Since genes involved in microRNA biogenesis pathways have a main role in impaired spermatogenesis, in this research, we evaluated different genotypes frequency of seven single-nucleotide polymorphisms in DICER1 and DROSHA genes. Different genotypes frequency of DICER1 (rs12323635, rs1057035, rs13078 and rs3742330) and DROSHA (rs10719, rs642321 and rs2291102) were determined by sequencing method in 385 infertile men and 120 fertile controls. It was found that CC genotype (P = 0.000) and C allele (P = 0.0) of rs1057035 T > C polymorphism were associated with idiopathic male infertility (azoospermia). Gene expression study in blood and testis samples was done by real time PCR technique. Our results showed significant under expression of DICER1 gene in blood and testis tissues of azoospermic samples (P < 0.05), but we did not observed significant difference in expression ratio between infertile men with and without C allele of rs1057035 SNP (P > 0.05). The results of this study showed that among the studied variants, only one of them in DICER1 might be associated with azoospermia, but additional studies needs in different populations and ethnics.

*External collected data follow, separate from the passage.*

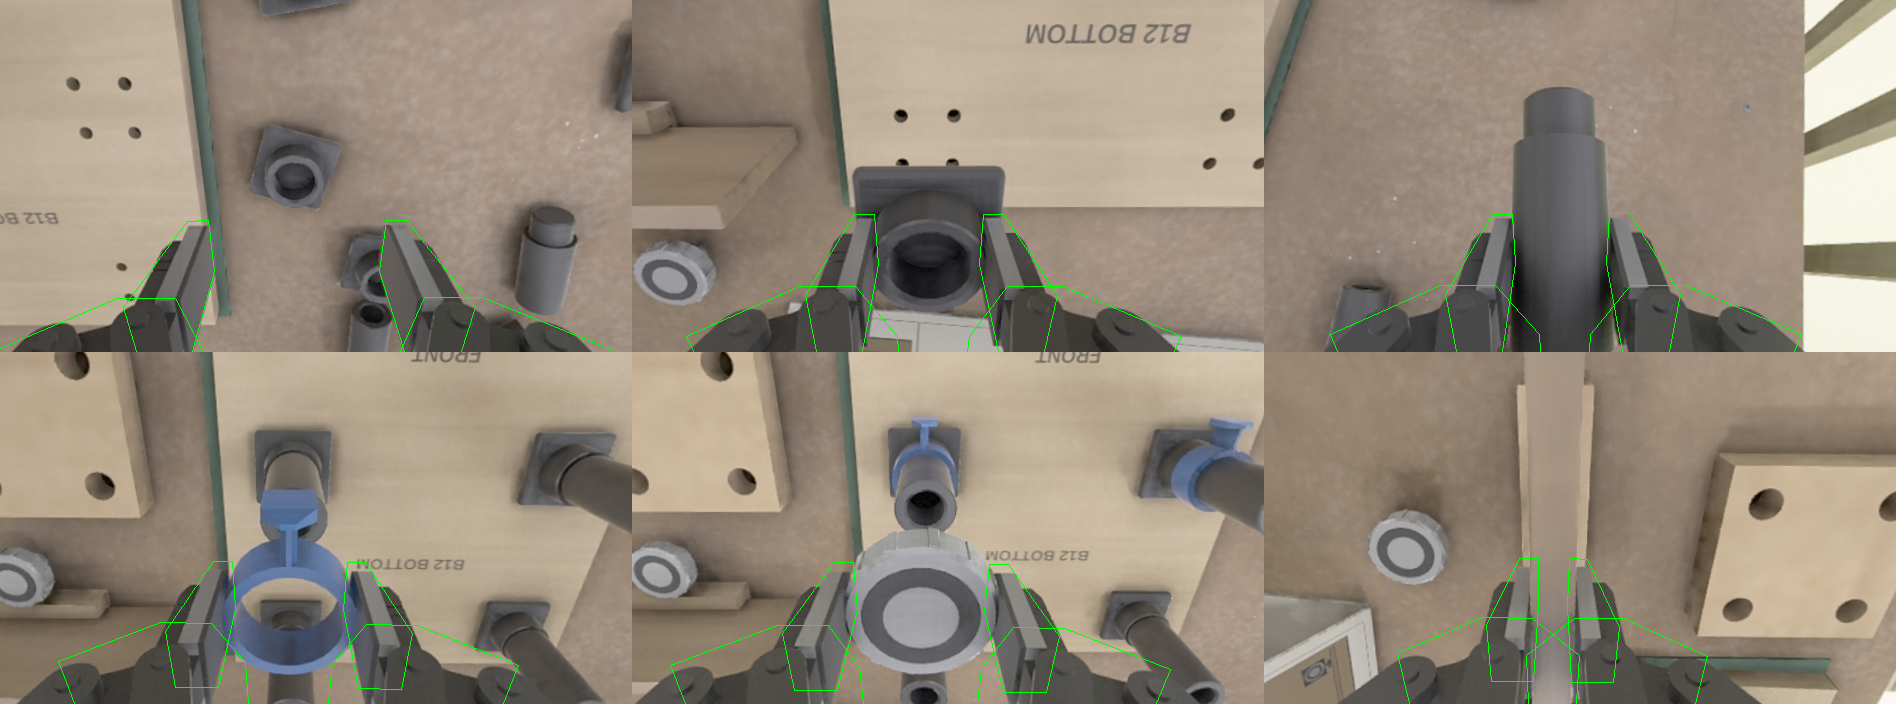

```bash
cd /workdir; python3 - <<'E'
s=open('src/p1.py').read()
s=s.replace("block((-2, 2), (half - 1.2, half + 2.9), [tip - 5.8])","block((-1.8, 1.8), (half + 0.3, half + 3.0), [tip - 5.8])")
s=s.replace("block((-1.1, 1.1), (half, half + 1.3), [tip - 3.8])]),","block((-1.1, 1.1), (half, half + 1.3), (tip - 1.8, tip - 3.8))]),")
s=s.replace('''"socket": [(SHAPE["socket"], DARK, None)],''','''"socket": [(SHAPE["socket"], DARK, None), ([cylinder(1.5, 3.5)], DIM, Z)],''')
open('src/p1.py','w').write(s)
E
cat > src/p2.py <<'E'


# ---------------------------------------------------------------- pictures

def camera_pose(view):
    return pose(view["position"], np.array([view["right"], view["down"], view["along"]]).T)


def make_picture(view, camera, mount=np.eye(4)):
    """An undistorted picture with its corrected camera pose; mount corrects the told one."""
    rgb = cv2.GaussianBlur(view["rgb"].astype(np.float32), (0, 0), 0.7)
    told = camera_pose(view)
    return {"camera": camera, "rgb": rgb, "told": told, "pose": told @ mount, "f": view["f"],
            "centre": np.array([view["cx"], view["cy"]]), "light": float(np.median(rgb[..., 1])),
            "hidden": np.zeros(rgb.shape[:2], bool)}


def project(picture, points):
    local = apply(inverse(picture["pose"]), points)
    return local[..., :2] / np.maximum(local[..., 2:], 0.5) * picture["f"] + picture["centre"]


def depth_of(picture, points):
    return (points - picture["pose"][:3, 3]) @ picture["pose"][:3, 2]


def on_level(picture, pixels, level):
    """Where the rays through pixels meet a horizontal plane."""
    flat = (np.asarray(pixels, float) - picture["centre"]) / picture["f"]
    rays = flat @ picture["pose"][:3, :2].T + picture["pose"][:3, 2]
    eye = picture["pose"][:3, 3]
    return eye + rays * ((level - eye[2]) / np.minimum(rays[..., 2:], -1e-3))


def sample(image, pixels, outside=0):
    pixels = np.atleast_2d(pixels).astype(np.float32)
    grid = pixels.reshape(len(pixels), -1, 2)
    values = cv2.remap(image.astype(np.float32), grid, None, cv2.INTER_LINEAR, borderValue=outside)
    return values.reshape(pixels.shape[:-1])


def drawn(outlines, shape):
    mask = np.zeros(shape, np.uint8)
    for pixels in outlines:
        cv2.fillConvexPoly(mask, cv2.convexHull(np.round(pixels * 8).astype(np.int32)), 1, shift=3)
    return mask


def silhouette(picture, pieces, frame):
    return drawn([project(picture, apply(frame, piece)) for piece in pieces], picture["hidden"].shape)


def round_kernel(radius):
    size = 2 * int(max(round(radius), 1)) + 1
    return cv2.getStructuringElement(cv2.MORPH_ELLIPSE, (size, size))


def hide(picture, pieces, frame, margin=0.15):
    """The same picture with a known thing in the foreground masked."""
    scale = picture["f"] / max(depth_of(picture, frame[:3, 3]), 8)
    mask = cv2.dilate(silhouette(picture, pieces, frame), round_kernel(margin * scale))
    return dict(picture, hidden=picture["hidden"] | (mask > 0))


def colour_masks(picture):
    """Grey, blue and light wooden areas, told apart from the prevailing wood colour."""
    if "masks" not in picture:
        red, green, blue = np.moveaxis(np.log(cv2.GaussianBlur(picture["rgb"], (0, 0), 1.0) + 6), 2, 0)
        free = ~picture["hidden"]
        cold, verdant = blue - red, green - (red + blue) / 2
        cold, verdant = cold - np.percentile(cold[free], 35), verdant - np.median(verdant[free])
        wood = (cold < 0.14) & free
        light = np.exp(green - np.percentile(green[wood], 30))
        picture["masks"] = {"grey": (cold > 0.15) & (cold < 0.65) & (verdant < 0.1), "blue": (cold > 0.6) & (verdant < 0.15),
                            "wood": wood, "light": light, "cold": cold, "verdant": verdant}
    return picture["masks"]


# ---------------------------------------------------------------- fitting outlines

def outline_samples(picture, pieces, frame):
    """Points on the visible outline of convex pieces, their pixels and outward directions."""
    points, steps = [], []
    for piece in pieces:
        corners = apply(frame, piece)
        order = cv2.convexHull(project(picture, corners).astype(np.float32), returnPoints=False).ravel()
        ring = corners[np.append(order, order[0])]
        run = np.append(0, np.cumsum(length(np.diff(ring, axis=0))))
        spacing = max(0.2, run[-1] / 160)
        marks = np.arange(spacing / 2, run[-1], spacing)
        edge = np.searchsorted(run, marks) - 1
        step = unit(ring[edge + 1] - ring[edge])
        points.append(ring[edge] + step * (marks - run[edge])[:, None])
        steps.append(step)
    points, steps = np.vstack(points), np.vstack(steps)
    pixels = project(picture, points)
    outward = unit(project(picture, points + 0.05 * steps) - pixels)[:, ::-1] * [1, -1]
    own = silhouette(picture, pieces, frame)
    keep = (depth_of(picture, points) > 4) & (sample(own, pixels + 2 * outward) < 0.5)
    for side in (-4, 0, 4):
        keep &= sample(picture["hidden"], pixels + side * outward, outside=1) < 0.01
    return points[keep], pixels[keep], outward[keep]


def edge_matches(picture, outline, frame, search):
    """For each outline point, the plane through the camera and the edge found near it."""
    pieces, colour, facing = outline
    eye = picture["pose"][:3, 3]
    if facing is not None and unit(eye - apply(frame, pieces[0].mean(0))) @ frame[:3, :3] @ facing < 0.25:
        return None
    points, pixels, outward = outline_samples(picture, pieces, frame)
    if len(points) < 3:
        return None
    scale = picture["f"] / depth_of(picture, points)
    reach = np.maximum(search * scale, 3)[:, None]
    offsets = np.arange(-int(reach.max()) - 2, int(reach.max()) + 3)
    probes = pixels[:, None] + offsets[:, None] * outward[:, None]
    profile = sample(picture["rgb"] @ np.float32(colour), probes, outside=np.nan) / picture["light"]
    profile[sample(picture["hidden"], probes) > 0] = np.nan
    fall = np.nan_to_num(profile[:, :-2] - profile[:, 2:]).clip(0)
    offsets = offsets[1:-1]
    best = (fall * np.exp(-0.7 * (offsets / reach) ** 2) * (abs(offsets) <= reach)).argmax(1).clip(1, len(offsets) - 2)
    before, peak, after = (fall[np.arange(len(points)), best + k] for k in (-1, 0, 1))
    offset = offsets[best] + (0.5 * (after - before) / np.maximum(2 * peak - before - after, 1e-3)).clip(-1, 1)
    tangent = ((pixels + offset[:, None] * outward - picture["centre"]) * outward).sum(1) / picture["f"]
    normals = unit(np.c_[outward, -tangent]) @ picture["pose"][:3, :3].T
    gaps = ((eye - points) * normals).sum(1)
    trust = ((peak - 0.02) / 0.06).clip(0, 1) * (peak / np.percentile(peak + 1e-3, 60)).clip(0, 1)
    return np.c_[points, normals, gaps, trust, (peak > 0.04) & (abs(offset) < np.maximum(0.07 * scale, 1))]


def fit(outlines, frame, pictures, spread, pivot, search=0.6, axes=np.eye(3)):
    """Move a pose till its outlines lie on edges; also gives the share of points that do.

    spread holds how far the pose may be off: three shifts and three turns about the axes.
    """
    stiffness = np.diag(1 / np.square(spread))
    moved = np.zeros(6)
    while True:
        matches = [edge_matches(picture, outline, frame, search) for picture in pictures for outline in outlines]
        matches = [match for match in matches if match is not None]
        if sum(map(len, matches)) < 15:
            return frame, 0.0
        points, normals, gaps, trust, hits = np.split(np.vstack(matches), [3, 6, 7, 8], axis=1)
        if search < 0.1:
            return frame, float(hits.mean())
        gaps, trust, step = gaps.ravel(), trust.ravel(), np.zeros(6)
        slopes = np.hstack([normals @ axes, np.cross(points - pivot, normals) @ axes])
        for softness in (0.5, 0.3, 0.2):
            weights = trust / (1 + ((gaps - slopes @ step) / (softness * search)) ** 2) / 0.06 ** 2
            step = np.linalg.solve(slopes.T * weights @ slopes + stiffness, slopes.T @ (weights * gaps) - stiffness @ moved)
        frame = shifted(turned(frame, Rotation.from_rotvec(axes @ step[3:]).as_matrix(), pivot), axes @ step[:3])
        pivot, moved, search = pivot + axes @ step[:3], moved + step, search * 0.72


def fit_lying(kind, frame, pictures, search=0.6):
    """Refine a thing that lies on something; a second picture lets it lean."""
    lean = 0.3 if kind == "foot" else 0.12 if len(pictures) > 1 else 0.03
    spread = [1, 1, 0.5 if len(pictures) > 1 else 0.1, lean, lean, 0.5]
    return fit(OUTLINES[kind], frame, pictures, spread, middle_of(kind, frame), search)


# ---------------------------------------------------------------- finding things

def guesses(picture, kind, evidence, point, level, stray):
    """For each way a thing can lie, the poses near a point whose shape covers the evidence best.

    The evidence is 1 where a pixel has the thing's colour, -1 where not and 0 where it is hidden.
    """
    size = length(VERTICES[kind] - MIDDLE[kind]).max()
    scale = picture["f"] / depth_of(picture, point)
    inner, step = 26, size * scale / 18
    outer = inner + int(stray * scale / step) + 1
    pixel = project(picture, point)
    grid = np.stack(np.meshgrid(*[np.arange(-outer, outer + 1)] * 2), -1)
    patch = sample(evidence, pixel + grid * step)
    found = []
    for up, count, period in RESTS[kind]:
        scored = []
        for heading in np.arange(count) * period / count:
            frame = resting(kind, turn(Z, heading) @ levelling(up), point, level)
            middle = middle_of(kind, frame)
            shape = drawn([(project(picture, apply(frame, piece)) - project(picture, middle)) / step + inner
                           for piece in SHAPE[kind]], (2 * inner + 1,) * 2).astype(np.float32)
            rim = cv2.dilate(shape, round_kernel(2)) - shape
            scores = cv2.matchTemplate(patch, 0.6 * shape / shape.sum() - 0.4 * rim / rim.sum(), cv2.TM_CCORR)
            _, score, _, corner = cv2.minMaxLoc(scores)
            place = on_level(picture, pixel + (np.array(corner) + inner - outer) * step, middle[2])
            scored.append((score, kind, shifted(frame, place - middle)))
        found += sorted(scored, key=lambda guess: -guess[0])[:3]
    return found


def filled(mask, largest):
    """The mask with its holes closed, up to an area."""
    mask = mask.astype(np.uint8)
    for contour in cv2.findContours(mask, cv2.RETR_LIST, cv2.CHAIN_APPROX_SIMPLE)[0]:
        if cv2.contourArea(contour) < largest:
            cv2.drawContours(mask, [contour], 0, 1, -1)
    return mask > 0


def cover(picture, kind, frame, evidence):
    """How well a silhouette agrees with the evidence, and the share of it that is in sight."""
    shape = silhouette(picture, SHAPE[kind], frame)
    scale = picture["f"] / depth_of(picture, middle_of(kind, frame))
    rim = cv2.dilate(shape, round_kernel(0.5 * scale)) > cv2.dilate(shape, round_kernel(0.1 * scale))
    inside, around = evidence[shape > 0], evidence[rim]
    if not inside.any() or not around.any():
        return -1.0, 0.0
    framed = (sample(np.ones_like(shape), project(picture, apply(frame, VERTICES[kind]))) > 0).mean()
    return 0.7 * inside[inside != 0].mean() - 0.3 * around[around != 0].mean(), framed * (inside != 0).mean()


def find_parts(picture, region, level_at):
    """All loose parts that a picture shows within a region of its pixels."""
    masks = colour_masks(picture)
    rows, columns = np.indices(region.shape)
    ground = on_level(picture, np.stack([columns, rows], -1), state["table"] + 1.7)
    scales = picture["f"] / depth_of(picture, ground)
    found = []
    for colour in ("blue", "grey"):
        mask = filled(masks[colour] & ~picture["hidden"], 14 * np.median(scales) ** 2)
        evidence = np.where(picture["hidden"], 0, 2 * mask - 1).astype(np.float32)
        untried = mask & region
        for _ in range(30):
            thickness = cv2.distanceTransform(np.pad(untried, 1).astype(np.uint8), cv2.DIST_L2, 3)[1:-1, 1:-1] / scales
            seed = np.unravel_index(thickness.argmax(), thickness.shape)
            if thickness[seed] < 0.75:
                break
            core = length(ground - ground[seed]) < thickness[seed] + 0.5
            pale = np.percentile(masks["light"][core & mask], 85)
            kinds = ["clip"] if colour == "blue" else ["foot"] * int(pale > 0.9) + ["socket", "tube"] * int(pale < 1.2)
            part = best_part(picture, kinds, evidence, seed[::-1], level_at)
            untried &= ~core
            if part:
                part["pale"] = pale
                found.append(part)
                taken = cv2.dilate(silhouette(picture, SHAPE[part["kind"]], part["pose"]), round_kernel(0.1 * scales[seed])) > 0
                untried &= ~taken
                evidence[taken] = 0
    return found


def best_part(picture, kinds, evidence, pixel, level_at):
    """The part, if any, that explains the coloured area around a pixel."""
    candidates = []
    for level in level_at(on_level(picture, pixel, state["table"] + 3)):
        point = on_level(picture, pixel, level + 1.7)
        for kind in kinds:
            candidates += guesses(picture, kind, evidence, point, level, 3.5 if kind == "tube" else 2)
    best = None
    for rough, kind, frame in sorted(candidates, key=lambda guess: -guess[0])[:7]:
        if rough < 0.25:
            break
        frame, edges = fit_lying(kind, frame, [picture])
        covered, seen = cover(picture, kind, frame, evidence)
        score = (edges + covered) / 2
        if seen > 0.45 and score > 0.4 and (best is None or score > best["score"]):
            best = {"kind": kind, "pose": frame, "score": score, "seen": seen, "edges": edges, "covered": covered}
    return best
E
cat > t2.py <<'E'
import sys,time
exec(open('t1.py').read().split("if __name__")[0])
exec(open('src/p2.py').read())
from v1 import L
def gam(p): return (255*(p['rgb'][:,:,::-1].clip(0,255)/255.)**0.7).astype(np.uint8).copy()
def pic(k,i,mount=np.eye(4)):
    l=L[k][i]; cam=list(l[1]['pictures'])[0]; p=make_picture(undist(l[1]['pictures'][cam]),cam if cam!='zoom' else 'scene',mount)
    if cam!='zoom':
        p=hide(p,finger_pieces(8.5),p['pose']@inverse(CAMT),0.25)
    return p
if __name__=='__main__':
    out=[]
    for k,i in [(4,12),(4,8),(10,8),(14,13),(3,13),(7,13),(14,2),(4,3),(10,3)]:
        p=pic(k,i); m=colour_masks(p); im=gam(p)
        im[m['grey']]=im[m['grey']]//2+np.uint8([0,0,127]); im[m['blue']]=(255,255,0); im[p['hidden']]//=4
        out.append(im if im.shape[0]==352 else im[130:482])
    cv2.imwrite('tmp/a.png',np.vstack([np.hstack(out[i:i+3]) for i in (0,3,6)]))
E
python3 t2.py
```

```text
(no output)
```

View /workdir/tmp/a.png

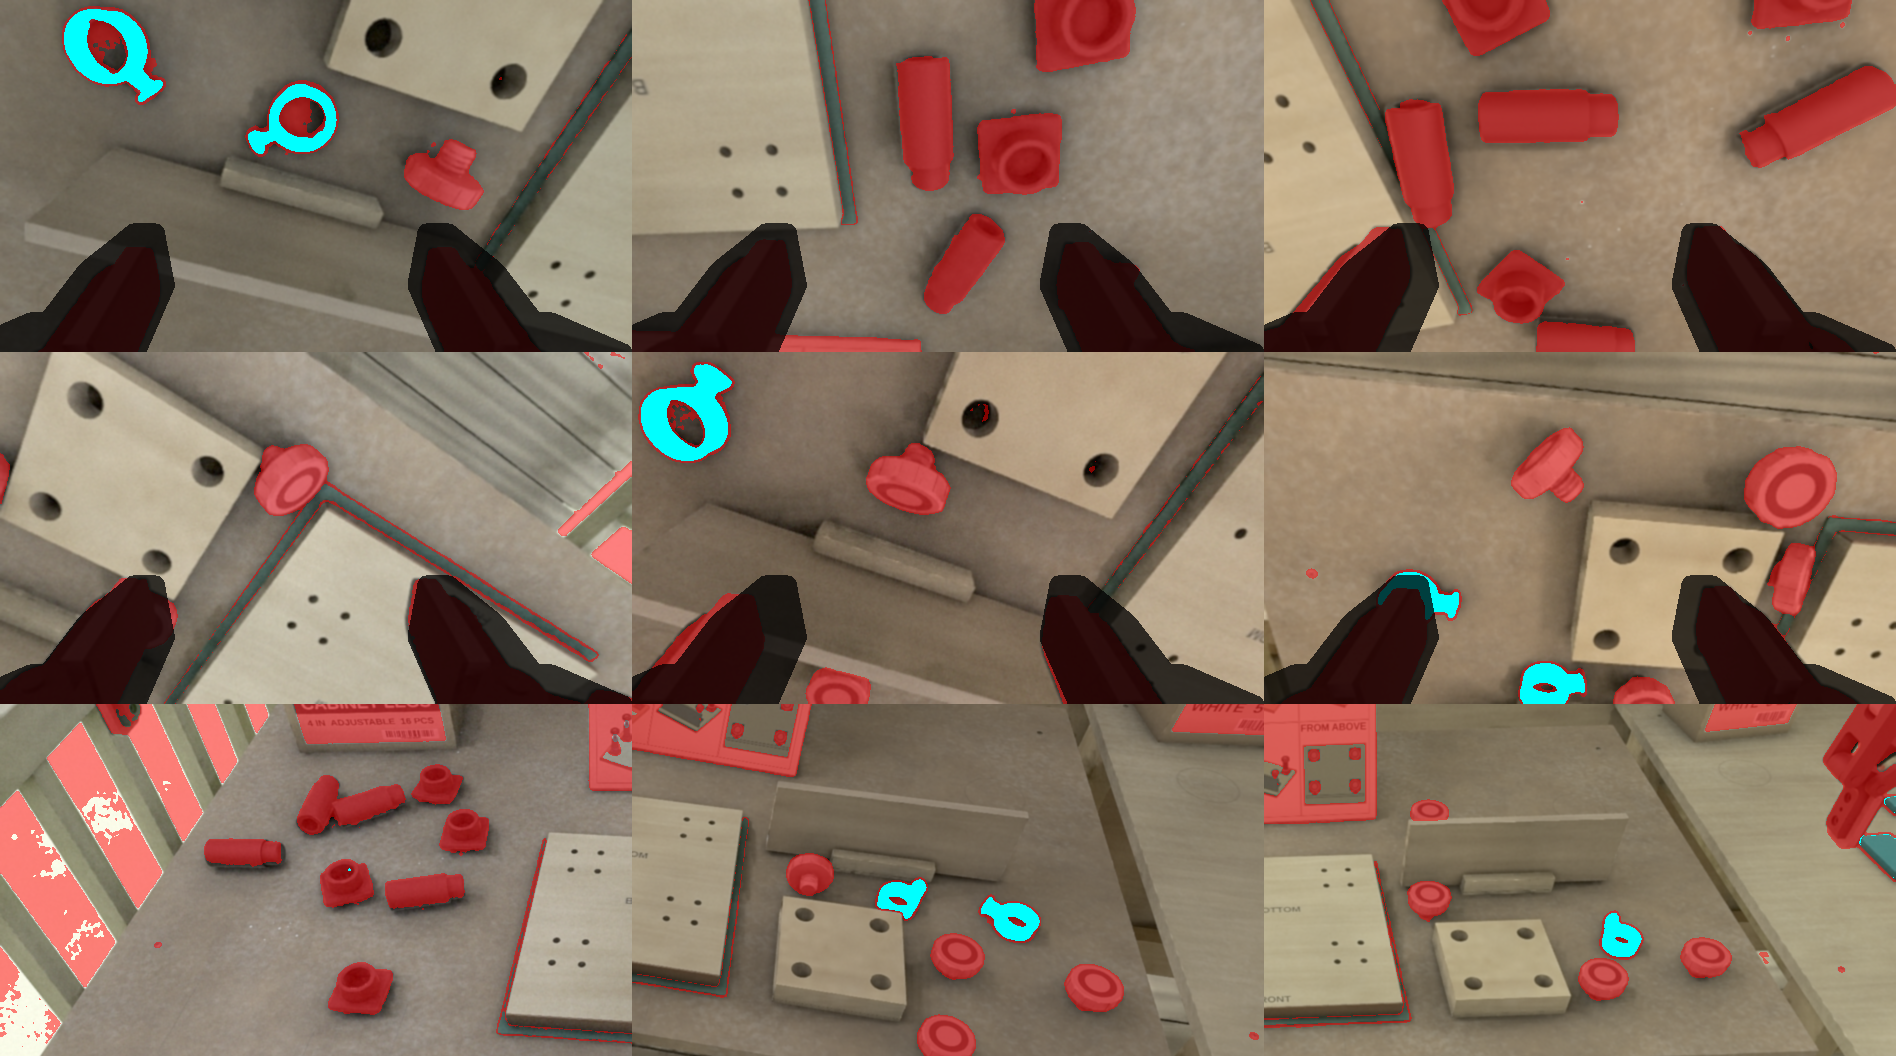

由于参与微小RNA生物合成途径的基因在精子发生受损中起主要作用,在本研究中,我们评估了DICER1和DROSHA基因中七个单核苷酸多态性的不同基因型频率。通过测序方法在385名不育男性和120名生育对照中确定了DICER1(rs12323635、rs1057035、rs13078和rs3742330)和DROSHA(rs10719、rs642321和rs2291102)的不同基因型频率。发现rs1057035 T>C多态性的CC基因型(P = 0.000)和C等位基因(P = 0.0)与特发性男性不育(无精子症)相关。通过实时PCR技术对血液和睾丸样本进行基因表达研究。我们的结果显示,无精子症样本的血液和睾丸组织中DICER1基因表达明显下调(P < 0.05),但我们未观察到rs1057035 SNP有C等位基因和无C等位基因的不育男性之间表达率的显著差异(P > 0.05)。本研究结果表明,在所研究的变异中,DICER1中的一个变异可能与无精子症相关,但需要在不同人群和种族中进行更多研究。